A male sage grouse fighting for the attention of a female sage grouse on a mating ground southwest of Rawlins, Wyoming (photo by Jerret Raffety for the Rawlins Daily Times).

The determination by the U.S. Fish and Wildlife Service (FWS) today that listing the greater sage-grouse under the Endangered Species Act (ESA) is warranted, but precluded for now, confirms that some of America’s most treasured landscapes and game species are in trouble.  It is a wake-up call for landowners, industry, and conservationists to work together to reverse the decline of the bird and the land it inhabits.  Greater sage-grouse currently occur in only 11 western states: California, Colorado, Idaho, Montana, Nevada, North Dakota, Oregon, South Dakota, Utah, Washington and Wyoming

“An endangered species listing is no one’s first choice as a tool to fix broken landscapes,” said Ted Toombs, Rocky Mountain Regional Director of the Center for Conservation Incentives at Environmental Defense Fund (EDF) and a member of several state technical committees for the Natural Resources Conservation Service (NRCS). “It is really a last resort option to keep species from going extinct.”

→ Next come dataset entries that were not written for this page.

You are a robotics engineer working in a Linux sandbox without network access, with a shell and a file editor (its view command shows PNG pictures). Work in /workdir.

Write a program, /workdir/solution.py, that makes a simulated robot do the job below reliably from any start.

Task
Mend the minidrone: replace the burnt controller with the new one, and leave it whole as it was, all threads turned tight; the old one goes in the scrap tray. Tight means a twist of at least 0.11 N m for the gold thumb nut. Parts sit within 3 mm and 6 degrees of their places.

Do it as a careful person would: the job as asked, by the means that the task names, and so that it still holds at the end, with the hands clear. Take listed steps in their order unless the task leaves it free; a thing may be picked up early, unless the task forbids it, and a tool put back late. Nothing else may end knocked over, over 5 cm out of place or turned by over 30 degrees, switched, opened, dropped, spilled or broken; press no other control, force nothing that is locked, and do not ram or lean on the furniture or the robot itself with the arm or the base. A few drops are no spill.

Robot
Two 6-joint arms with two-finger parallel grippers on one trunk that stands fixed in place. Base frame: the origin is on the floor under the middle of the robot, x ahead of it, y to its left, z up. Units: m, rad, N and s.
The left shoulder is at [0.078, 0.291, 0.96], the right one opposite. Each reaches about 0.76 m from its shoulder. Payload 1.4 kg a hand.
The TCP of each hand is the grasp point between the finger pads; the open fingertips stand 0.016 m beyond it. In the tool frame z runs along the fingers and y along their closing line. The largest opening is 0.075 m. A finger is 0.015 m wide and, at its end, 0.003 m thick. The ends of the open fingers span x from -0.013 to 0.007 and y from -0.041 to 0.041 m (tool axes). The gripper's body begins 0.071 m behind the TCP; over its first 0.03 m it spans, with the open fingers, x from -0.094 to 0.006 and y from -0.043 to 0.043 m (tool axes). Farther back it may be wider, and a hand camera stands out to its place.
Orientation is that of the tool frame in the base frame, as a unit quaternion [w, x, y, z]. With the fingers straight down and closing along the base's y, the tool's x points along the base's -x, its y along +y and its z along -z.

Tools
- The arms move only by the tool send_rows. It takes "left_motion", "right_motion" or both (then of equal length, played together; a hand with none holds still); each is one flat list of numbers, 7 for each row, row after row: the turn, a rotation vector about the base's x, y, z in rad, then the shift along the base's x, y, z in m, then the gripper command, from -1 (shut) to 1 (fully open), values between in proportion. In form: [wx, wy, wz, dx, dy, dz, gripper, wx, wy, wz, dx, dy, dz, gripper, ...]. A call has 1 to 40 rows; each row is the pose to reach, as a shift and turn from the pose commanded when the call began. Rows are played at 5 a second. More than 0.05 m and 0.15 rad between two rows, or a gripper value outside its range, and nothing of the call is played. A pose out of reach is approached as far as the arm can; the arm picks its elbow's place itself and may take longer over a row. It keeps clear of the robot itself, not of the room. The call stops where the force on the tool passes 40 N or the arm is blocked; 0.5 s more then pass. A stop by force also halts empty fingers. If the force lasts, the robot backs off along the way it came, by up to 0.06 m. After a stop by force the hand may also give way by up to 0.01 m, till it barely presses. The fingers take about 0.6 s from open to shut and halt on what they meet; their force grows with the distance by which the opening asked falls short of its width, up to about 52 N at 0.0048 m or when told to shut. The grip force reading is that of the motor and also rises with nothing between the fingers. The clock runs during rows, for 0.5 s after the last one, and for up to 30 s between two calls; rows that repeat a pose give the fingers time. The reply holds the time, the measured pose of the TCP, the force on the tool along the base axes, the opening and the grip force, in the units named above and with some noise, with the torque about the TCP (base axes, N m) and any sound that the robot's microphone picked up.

“The first, best option to protect species is for conservationists, farmers, ranchers, energy companies, the recreation industry, and other stakeholders to work together on habitat conservation and restoration, so that an endangered species listing can be avoided,” Toombs added.  “Many western industries–including tourism, hunting and livestock–depend on the same thing as this iconic bird: healthy, productive, open lands.”
What Does It Mean?

According to FWS, while the bird’s decline warrants listing, it must be delayed due to the backlog of other species that are already candidates for ESA listing.  The decision means that the status of the greater sage-grouse will be evaluated every 12 months along with the status of the 279 other ESA candidate species.  Making the greater sage-grouse a candidate species allows agencies like the Bureau of Land Management and Forest Service to treat the bird as if it were an endangered species, and requires state and federal land management agencies to consult with FWS whenever a proposed development would encroach upon greater sage-grouse habitat.  If the status of the greater sage grouse is more perilous next year or in subsequent years, FWS will be more likely formally list the bird under the ESA.  When a species is formally proposed for listing, the endangered species designation process lasts about a year.  While a species remains a candidate for listing, it still is possible to keep it off of the endangered species list if it shows recovery progress.
Energy Groups, Ranchers Respond
The economic impact of an endangered listing would fall most heavily on ranchers and energy producers, who feel doubly threatened by another administration proposal to designate millions of acres of federal land in nine states as national monuments, which would put them off-limits for drilling, mining, grazing, lumbering and any other commercial activity.
“We proactively take steps to protect wildlife, both in terms of the Best Management Practices we employ and by engaging third party experts to better understand, address, and minimize impacts to wildlife,” said Byron Gale, vice president of environment, health and safety for EnCana Oil and Gas (USA), which uses the latest available research on greater sage-grouse to mitigate the impacts of drilling and has committed $21.5 million to the Wyoming Wildlife and Natural Resource Trust to protect wildlife habitat and other natural resources.  “We pride ourselves on the numerous steps we have taken to protect the greater sage-grouse and other species of wildlife that share the land and our development sites.  We are committed to doing our part to recover the greater sage-grouse and continuing our proud tradition of responsible resource development.”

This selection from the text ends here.